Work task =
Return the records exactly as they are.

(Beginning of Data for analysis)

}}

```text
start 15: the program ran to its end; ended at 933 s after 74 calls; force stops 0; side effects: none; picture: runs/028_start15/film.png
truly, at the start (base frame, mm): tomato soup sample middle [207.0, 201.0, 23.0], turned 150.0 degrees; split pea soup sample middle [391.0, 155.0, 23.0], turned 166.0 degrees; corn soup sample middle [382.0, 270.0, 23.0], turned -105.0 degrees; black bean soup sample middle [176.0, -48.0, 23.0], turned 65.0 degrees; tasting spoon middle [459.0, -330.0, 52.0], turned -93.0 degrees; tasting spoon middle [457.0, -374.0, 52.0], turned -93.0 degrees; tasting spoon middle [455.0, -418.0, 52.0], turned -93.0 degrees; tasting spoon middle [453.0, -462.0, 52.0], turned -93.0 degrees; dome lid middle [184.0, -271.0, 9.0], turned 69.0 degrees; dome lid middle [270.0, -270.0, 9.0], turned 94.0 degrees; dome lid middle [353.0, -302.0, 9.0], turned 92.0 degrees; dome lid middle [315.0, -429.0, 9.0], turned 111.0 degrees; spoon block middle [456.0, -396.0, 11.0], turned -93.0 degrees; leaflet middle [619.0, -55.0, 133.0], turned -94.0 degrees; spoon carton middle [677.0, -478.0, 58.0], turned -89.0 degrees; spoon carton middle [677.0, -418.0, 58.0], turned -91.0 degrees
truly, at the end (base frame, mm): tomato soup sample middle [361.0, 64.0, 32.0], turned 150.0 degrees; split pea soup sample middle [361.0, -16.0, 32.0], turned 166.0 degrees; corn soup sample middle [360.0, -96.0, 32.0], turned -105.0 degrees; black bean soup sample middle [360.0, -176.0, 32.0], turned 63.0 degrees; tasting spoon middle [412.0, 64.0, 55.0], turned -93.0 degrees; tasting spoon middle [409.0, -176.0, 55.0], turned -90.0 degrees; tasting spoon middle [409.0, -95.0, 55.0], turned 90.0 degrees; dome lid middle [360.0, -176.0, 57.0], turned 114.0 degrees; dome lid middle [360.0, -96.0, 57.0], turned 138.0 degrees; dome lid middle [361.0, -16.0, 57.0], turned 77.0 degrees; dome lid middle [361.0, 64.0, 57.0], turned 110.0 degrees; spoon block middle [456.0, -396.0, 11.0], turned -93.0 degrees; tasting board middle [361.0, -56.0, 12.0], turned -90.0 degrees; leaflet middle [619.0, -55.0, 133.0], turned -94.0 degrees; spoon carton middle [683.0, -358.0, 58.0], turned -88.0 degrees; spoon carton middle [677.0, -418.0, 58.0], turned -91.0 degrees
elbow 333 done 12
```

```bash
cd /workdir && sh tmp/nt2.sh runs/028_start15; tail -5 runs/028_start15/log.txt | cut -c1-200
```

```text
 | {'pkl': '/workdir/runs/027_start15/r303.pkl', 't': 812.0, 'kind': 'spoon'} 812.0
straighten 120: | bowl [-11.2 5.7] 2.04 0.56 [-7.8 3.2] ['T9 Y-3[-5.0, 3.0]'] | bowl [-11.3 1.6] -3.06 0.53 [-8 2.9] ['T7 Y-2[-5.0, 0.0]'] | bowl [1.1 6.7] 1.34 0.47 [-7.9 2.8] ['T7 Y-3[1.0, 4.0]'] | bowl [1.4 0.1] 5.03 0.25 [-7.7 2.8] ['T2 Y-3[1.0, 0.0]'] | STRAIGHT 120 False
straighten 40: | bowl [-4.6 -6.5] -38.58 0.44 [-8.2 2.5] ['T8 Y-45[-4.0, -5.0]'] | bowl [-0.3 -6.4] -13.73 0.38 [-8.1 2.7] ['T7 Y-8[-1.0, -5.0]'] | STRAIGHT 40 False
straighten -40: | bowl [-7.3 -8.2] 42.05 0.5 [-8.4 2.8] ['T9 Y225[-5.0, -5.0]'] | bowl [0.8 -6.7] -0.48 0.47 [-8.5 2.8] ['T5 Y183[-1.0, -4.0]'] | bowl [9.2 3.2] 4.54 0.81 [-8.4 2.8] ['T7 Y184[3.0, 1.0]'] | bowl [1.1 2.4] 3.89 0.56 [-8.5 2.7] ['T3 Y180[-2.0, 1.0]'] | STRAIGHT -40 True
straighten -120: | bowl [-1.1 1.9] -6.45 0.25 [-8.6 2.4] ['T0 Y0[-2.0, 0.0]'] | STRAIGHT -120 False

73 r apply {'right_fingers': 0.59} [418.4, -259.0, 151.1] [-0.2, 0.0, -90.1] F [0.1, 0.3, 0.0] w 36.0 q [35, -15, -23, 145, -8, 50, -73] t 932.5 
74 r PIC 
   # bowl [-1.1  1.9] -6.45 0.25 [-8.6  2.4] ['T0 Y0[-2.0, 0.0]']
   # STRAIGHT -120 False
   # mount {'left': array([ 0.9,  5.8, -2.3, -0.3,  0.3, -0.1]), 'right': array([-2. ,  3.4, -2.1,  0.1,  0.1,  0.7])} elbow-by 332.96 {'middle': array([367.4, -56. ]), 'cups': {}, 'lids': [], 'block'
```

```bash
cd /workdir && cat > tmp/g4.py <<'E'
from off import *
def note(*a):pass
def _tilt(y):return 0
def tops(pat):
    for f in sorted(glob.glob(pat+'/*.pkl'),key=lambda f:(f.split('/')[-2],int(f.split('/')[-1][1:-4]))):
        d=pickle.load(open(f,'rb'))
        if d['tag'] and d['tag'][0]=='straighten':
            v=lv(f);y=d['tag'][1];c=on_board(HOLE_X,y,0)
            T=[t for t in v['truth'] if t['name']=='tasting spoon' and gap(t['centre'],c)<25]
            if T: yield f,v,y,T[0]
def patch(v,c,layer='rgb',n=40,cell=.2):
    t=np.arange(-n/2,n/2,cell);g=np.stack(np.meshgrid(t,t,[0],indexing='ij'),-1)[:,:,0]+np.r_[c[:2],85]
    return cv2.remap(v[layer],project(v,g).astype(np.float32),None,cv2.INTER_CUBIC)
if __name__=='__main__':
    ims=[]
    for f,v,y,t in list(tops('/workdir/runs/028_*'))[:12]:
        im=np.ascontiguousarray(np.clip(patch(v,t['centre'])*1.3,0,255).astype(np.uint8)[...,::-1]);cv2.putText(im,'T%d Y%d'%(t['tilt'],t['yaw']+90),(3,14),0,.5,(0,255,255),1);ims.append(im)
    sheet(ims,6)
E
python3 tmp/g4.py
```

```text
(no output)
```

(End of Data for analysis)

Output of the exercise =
}}

```text
start 15: the program ran to its end; ended at 933 s after 74 calls; force stops 0; side effects: none; picture: runs/028_start15/film.png
truly, at the start (base frame, mm): tomato soup sample middle [207.0, 201.0, 23.0], turned 150.0 degrees; split pea soup sample middle [391.0, 155.0, 23.0], turned 166.0 degrees; corn soup sample middle [382.0, 270.0, 23.0], turned -105.0 degrees; black bean soup sample middle [176.0, -48.0, 23.0], turned 65.0 degrees; tasting spoon middle [459.0, -330.0, 52.0], turned -93.0 degrees; tasting spoon middle [457.0, -374.0, 52.0], turned -93.0 degrees; tasting spoon middle [455.0, -418.0, 52.0], turned -93.0 degrees; tasting spoon middle [453.0, -462.0, 52.0], turned -93.0 degrees; dome lid middle [184.0, -271.0, 9.0], turned 69.0 degrees; dome lid middle [270.0, -270.0, 9.0], turned 94.0 degrees; dome lid middle [353.0, -302.0, 9.0], turned 92.0 degrees; dome lid middle [315.0, -429.0, 9.0], turned 111.0 degrees; spoon block middle [456.0, -396.0, 11.0], turned -93.0 degrees; leaflet middle [619.0, -55.0, 133.0], turned -94.0 degrees; spoon carton middle [677.0, -478.0, 58.0], turned -89.0 degrees; spoon carton middle [677.0, -418.0, 58.0], turned -91.0 degrees
truly, at the end (base frame, mm): tomato soup sample middle [361.0, 64.0, 32.0], turned 150.0 degrees; split pea soup sample middle [361.0, -16.0, 32.0], turned 166.0 degrees; corn soup sample middle [360.0, -96.0, 32.0], turned -105.0 degrees; black bean soup sample middle [360.0, -176.0, 32.0], turned 63.0 degrees; tasting spoon middle [412.0, 64.0, 55.0], turned -93.0 degrees; tasting spoon middle [409.0, -176.0, 55.0], turned -90.0 degrees; tasting spoon middle [409.0, -95.0, 55.0], turned 90.0 degrees; dome lid middle [360.0, -176.0, 57.0], turned 114.0 degrees; dome lid middle [360.0, -96.0, 57.0], turned 138.0 degrees; dome lid middle [361.0, -16.0, 57.0], turned 77.0 degrees; dome lid middle [361.0, 64.0, 57.0], turned 110.0 degrees; spoon block middle [456.0, -396.0, 11.0], turned -93.0 degrees; tasting board middle [361.0, -56.0, 12.0], turned -90.0 degrees; leaflet middle [619.0, -55.0, 133.0], turned -94.0 degrees; spoon carton middle [683.0, -358.0, 58.0], turned -88.0 degrees; spoon carton middle [677.0, -418.0, 58.0], turned -91.0 degrees
elbow 333 done 12
```

```bash
cd /workdir && sh tmp/nt2.sh runs/028_start15; tail -5 runs/028_start15/log.txt | cut -c1-200
```

```text
 | {'pkl': '/workdir/runs/027_start15/r303.pkl', 't': 812.0, 'kind': 'spoon'} 812.0
straighten 120: | bowl [-11.2 5.7] 2.04 0.56 [-7.8 3.2] ['T9 Y-3[-5.0, 3.0]'] | bowl [-11.3 1.6] -3.06 0.53 [-8 2.9] ['T7 Y-2[-5.0, 0.0]'] | bowl [1.1 6.7] 1.34 0.47 [-7.9 2.8] ['T7 Y-3[1.0, 4.0]'] | bowl [1.4 0.1] 5.03 0.25 [-7.7 2.8] ['T2 Y-3[1.0, 0.0]'] | STRAIGHT 120 False
straighten 40: | bowl [-4.6 -6.5] -38.58 0.44 [-8.2 2.5] ['T8 Y-45[-4.0, -5.0]'] | bowl [-0.3 -6.4] -13.73 0.38 [-8.1 2.7] ['T7 Y-8[-1.0, -5.0]'] | STRAIGHT 40 False
straighten -40: | bowl [-7.3 -8.2] 42.05 0.5 [-8.4 2.8] ['T9 Y225[-5.0, -5.0]'] | bowl [0.8 -6.7] -0.48 0.47 [-8.5 2.8] ['T5 Y183[-1.0, -4.0]'] | bowl [9.2 3.2] 4.54 0.81 [-8.4 2.8] ['T7 Y184[3.0, 1.0]'] | bowl [1.1 2.4] 3.89 0.56 [-8.5 2.7] ['T3 Y180[-2.0, 1.0]'] | STRAIGHT -40 True
straighten -120: | bowl [-1.1 1.9] -6.45 0.25 [-8.6 2.4] ['T0 Y0[-2.0, 0.0]'] | STRAIGHT -120 False

73 r apply {'right_fingers': 0.59} [418.4, -259.0, 151.1] [-0.2, 0.0, -90.1] F [0.1, 0.3, 0.0] w 36.0 q [35, -15, -23, 145, -8, 50, -73] t 932.5 
74 r PIC 
   # bowl [-1.1  1.9] -6.45 0.25 [-8.6  2.4] ['T0 Y0[-2.0, 0.0]']
   # STRAIGHT -120 False
   # mount {'left': array([ 0.9,  5.8, -2.3, -0.3,  0.3, -0.1]), 'right': array([-2. ,  3.4, -2.1,  0.1,  0.1,  0.7])} elbow-by 332.96 {'middle': array([367.4, -56. ]), 'cups': {}, 'lids': [], 'block'
```

```bash
cd /workdir && cat > tmp/g4.py <<'E'
from off import *
def note(*a):pass
def _tilt(y):return 0
def tops(pat):
    for f in sorted(glob.glob(pat+'/*.pkl'),key=lambda f:(f.split('/')[-2],int(f.split('/')[-1][1:-4]))):
        d=pickle.load(open(f,'rb'))
        if d['tag'] and d['tag'][0]=='straighten':
            v=lv(f);y=d['tag'][1];c=on_board(HOLE_X,y,0)
            T=[t for t in v['truth'] if t['name']=='tasting spoon' and gap(t['centre'],c)<25]
            if T: yield f,v,y,T[0]
def patch(v,c,layer='rgb',n=40,cell=.2):
    t=np.arange(-n/2,n/2,cell);g=np.stack(np.meshgrid(t,t,[0],indexing='ij'),-1)[:,:,0]+np.r_[c[:2],85]
    return cv2.remap(v[layer],project(v,g).astype(np.float32),None,cv2.INTER_CUBIC)
if __name__=='__main__':
    ims=[]
    for f,v,y,t in list(tops('/workdir/runs/028_*'))[:12]:
        im=np.ascontiguousarray(np.clip(patch(v,t['centre'])*1.3,0,255).astype(np.uint8)[...,::-1]);cv2.putText(im,'T%d Y%d'%(t['tilt'],t['yaw']+90),(3,14),0,.5,(0,255,255),1);ims.append(im)
    sheet(ims,6)
E
python3 tmp/g4.py
```

```text
(no output)
```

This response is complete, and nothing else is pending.